Jung described the shadow as everything we learned, early on, to keep out of sight. The parts of us that, at some point, it felt unsafe to show.
For a lot of us, being seen was one of those things.
Putting my hand up in class, getting the wrong answer, and being laughed at.
Singing a song in the living room with my whole heart and being told I’m showing off.
Being confident and loud, and being told I’m too big for my boots.
As children, we learn.
We take the part of ourselves that wanted to be seen, and we fold it down small and put it away.
We build a self that stays safe instead. Competent, contained, useful.
A protector part emerges to make sure bad things don’t happen again.
Once established, that part can keep doing its job for decades, long after the danger has passed. That part is still 8 years old; it does not know we are now 54.

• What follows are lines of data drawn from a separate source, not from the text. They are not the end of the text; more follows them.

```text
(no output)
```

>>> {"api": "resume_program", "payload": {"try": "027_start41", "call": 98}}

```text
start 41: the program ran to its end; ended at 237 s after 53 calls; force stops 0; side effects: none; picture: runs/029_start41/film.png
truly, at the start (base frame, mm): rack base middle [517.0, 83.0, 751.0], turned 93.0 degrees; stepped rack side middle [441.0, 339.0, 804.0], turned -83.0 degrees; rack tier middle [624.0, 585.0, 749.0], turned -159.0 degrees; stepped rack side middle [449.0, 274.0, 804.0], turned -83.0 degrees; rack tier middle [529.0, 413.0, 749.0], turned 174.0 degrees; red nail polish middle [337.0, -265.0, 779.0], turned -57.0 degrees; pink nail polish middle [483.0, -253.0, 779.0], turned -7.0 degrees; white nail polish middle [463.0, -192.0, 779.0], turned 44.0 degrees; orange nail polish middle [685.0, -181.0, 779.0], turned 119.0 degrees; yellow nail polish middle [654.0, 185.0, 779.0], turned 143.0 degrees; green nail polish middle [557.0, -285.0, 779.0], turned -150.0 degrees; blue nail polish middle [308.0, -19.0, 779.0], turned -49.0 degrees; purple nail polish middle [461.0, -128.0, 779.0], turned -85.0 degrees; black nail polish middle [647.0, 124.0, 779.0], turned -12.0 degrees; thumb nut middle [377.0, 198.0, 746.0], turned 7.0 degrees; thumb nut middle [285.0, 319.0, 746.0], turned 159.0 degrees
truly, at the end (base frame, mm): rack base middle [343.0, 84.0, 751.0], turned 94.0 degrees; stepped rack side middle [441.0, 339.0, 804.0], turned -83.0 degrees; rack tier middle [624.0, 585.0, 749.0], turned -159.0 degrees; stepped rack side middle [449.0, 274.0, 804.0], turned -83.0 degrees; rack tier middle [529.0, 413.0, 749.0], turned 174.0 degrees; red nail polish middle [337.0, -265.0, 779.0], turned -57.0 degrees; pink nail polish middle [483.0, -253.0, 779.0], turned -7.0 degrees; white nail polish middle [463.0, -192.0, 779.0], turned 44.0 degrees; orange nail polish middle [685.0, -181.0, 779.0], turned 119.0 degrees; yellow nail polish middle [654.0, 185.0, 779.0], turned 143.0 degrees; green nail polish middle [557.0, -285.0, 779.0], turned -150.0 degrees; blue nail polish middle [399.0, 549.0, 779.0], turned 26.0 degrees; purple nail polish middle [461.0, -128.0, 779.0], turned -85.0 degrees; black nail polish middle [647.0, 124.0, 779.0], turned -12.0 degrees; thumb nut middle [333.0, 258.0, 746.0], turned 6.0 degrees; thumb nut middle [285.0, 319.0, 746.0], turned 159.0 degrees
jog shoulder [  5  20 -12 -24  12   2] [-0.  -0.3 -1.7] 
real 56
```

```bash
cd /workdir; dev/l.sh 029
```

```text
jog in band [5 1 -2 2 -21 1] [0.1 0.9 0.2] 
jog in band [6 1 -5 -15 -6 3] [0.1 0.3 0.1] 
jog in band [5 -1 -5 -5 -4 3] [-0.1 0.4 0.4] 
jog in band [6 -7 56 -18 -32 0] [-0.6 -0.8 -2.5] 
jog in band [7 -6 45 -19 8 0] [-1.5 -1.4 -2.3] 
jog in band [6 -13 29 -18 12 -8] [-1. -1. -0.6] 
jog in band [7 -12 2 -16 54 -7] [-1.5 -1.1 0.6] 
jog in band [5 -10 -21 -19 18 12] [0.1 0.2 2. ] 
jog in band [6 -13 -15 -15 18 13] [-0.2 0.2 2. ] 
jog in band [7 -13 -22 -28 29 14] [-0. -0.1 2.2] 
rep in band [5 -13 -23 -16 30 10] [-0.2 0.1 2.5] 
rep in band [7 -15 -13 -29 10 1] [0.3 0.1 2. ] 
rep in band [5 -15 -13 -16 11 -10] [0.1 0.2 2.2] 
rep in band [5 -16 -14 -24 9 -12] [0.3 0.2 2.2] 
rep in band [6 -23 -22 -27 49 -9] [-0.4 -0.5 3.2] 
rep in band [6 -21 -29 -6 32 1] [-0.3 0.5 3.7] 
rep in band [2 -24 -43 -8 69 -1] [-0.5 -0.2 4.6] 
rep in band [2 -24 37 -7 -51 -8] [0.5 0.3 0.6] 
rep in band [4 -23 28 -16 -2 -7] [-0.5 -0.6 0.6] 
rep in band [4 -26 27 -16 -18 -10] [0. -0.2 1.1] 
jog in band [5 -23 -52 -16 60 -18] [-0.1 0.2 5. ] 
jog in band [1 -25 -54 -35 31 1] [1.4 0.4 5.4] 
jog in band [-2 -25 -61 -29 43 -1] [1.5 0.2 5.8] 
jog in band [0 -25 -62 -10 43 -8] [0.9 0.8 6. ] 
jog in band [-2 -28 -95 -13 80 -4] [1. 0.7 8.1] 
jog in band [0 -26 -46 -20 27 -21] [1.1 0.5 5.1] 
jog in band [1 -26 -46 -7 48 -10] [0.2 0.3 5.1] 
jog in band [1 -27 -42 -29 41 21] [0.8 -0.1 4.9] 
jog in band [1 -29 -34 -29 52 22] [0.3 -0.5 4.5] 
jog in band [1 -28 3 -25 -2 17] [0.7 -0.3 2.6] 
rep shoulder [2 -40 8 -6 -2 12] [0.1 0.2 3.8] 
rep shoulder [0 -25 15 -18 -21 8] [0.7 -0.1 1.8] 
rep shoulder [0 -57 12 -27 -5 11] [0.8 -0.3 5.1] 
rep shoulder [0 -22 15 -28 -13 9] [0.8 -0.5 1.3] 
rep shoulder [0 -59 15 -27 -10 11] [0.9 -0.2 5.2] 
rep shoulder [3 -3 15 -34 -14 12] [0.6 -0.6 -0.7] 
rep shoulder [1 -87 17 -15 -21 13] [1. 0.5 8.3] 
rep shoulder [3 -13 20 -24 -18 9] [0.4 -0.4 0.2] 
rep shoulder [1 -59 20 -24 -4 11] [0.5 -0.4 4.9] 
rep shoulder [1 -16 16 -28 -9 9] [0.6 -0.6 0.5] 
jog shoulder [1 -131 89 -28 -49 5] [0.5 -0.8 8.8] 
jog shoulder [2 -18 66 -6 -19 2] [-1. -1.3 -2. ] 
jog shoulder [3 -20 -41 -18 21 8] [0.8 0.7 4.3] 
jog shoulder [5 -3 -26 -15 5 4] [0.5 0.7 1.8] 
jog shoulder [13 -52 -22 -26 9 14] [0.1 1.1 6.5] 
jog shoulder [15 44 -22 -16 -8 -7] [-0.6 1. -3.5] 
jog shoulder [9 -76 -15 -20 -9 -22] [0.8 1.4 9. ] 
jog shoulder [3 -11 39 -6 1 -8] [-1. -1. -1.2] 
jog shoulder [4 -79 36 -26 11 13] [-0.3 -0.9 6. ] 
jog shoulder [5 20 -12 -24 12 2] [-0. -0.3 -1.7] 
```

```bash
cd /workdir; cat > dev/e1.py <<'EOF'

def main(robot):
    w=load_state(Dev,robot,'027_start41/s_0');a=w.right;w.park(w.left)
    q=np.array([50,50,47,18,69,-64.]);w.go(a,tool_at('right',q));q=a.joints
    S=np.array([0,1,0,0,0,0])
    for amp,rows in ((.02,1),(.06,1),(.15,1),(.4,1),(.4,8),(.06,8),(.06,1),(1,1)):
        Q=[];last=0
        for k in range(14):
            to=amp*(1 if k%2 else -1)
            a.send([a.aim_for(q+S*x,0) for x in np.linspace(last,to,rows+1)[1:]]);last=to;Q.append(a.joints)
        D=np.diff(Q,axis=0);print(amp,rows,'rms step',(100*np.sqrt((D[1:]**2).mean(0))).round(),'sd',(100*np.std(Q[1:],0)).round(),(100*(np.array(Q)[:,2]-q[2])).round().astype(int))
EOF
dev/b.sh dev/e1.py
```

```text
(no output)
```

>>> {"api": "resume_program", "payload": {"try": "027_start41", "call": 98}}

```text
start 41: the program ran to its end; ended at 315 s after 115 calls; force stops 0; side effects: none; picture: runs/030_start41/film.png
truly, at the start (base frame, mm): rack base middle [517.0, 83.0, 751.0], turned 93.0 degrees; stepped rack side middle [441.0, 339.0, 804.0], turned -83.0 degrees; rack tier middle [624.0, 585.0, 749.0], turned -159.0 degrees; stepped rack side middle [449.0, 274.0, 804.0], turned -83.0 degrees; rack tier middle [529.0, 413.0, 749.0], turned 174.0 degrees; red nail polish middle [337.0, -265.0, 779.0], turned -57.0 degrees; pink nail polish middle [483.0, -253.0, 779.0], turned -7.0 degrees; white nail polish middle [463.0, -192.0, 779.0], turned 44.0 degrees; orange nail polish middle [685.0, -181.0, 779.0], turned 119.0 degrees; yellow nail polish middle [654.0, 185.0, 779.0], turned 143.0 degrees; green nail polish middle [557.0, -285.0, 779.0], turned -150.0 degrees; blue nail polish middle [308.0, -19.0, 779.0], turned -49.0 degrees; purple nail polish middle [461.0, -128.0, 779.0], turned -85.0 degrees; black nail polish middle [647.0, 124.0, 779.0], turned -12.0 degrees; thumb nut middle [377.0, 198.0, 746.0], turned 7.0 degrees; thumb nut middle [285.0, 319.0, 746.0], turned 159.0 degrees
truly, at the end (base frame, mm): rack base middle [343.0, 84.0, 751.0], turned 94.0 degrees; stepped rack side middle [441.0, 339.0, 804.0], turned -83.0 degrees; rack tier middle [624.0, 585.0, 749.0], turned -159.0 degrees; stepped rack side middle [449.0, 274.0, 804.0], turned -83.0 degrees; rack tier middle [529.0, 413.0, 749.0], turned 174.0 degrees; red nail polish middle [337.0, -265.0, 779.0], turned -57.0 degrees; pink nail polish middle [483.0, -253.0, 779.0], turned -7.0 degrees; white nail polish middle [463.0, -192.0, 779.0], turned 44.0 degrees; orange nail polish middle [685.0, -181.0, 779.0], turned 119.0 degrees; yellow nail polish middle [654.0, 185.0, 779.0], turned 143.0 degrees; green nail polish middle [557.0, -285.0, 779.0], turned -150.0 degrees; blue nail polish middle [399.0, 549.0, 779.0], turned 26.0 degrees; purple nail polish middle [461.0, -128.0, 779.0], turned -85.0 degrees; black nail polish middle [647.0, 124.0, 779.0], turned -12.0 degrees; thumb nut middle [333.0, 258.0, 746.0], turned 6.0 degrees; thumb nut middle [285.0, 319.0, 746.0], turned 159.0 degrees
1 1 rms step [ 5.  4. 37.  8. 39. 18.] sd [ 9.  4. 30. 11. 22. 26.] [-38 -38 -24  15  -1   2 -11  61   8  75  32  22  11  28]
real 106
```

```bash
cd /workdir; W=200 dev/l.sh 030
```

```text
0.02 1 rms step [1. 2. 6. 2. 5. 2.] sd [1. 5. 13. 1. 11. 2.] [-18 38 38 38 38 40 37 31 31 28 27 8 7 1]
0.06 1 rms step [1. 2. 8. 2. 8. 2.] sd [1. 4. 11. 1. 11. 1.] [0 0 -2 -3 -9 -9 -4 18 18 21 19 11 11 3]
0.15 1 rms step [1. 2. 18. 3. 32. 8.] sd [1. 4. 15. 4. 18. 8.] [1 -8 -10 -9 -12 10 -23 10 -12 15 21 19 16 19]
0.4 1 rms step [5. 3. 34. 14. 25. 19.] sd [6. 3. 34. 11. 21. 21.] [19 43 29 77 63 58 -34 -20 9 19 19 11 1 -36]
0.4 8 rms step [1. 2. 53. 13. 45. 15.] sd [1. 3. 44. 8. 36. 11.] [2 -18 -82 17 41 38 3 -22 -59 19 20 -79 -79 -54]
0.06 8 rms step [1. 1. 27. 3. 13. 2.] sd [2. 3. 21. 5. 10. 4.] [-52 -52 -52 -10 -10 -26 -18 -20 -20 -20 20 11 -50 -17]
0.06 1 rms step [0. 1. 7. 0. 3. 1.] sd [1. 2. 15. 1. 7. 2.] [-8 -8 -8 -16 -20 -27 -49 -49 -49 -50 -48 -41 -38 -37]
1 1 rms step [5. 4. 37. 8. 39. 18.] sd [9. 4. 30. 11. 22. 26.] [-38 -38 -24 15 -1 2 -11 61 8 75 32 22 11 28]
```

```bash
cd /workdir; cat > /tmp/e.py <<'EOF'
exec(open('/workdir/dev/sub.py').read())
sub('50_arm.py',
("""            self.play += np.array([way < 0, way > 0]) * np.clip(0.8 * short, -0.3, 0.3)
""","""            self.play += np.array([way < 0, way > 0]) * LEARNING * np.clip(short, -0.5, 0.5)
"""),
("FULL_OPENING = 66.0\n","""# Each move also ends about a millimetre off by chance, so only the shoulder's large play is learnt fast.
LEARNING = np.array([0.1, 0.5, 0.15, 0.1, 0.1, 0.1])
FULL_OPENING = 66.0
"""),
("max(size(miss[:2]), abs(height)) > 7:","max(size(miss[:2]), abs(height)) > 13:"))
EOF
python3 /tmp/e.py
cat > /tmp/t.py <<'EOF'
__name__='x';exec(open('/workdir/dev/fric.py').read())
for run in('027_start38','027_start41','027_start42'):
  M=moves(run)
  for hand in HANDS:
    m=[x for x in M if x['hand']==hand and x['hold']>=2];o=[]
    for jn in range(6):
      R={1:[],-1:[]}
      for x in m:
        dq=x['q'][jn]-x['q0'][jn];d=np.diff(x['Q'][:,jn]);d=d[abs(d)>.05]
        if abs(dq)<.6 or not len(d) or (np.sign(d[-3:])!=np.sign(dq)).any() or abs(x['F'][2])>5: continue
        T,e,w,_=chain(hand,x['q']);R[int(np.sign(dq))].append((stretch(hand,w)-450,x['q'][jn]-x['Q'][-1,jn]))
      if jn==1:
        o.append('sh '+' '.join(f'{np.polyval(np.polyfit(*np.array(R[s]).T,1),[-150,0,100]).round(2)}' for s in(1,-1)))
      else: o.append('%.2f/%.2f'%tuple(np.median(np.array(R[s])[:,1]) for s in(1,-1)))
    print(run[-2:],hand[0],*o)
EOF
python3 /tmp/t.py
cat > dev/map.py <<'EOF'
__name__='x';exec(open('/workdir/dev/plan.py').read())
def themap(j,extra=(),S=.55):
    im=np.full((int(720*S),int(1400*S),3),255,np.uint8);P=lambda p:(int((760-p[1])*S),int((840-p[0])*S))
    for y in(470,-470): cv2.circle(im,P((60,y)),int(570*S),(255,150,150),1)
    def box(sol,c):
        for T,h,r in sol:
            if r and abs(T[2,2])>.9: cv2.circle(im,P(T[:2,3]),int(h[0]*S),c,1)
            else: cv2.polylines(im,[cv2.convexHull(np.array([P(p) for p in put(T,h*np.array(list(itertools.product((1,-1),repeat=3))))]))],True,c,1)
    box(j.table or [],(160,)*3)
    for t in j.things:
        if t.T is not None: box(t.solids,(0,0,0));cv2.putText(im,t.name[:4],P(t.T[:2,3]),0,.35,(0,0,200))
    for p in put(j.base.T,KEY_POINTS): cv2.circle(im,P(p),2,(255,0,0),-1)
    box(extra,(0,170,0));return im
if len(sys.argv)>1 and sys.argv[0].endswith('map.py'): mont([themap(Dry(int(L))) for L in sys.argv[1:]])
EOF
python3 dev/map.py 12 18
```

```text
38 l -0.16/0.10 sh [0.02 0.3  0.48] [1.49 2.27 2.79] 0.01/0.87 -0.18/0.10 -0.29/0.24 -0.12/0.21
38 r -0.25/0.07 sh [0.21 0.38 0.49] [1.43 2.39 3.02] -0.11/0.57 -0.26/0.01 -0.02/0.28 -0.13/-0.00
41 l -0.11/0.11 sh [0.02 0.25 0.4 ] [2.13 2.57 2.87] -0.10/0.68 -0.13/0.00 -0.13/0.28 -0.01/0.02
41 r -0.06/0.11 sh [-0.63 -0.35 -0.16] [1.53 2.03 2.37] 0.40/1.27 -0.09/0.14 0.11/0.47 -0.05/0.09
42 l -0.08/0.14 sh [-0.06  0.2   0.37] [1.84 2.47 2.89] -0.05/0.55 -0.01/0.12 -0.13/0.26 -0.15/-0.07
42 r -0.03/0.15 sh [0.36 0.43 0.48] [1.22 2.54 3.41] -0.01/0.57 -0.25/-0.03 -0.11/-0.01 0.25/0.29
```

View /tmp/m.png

It does not know we are safe now.
And it certainly does not want us making a giant arse of ourselves on Instagram and ruining my career and my life. (It can be a bit dramatic sometimes.)

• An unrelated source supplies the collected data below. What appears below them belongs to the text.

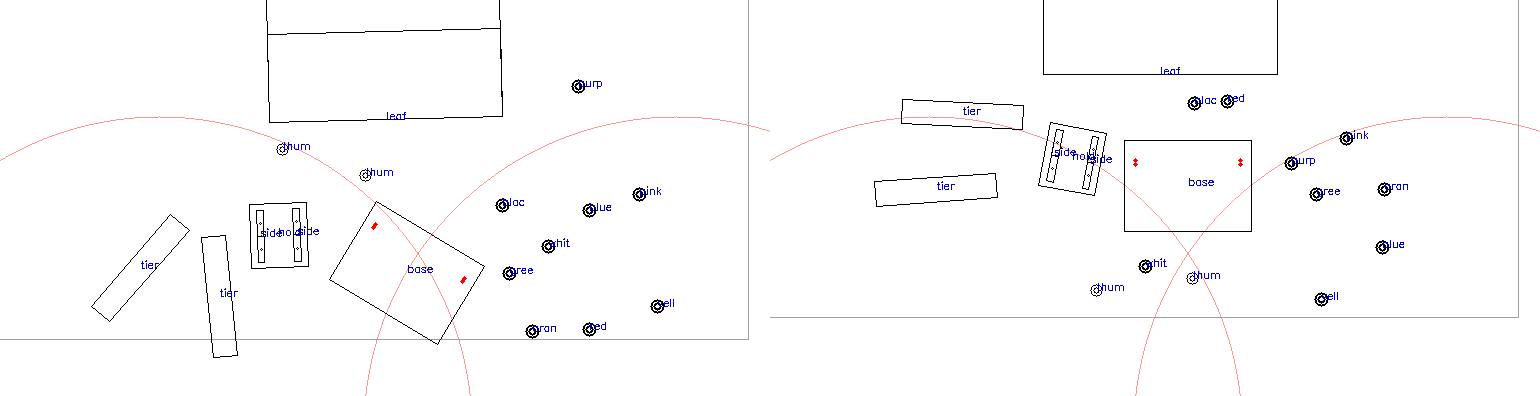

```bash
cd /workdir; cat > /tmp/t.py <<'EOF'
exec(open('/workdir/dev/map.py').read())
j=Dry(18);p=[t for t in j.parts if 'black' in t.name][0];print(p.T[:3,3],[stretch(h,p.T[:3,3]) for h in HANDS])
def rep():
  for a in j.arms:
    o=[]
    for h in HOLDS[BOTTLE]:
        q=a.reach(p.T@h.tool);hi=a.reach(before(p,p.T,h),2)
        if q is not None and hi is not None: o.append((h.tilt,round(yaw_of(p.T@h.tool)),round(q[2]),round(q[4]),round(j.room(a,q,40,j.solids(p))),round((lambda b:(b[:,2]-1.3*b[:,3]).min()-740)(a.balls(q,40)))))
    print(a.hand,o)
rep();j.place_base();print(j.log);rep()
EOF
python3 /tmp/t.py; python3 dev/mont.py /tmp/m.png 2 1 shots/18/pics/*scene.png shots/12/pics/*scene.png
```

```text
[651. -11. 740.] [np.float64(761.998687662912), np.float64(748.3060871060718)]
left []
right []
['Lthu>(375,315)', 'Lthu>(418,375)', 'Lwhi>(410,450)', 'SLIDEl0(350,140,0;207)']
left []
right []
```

Who do you think you are is a question about safety. The part is not making an accurate assessment of whether I am allowed to do this or whether it’s actually a good idea. It is reaching for the most powerful thing it knows to stop me from walking towards exposure.
And shame is powerful. Shame has stopped more people from showing up as themselves than fear of failure ever has.
It was shame that kept me pretending to be straight for so long.
So the work was not to argue with the part, or to drown it out with affirmations, or to grit my teeth and override it. The work was to let it know I had heard it and that I understood what it was afraid of.
That is a very different thing from pushing past it. Turning towards it and bringing it with me is how it slowly learns that the world has changed.
I posted the video.
You probably have your own version of this.
And you will have a voice that tells you exactly who you think you are, and is very sure you are not allowed to become anyone else.
The next time you hear it, do not push past it, and do not obey it.
Try turning towards it, allowing it, and asking it what it is afraid of.
It might have been waiting a long time for someone to ask.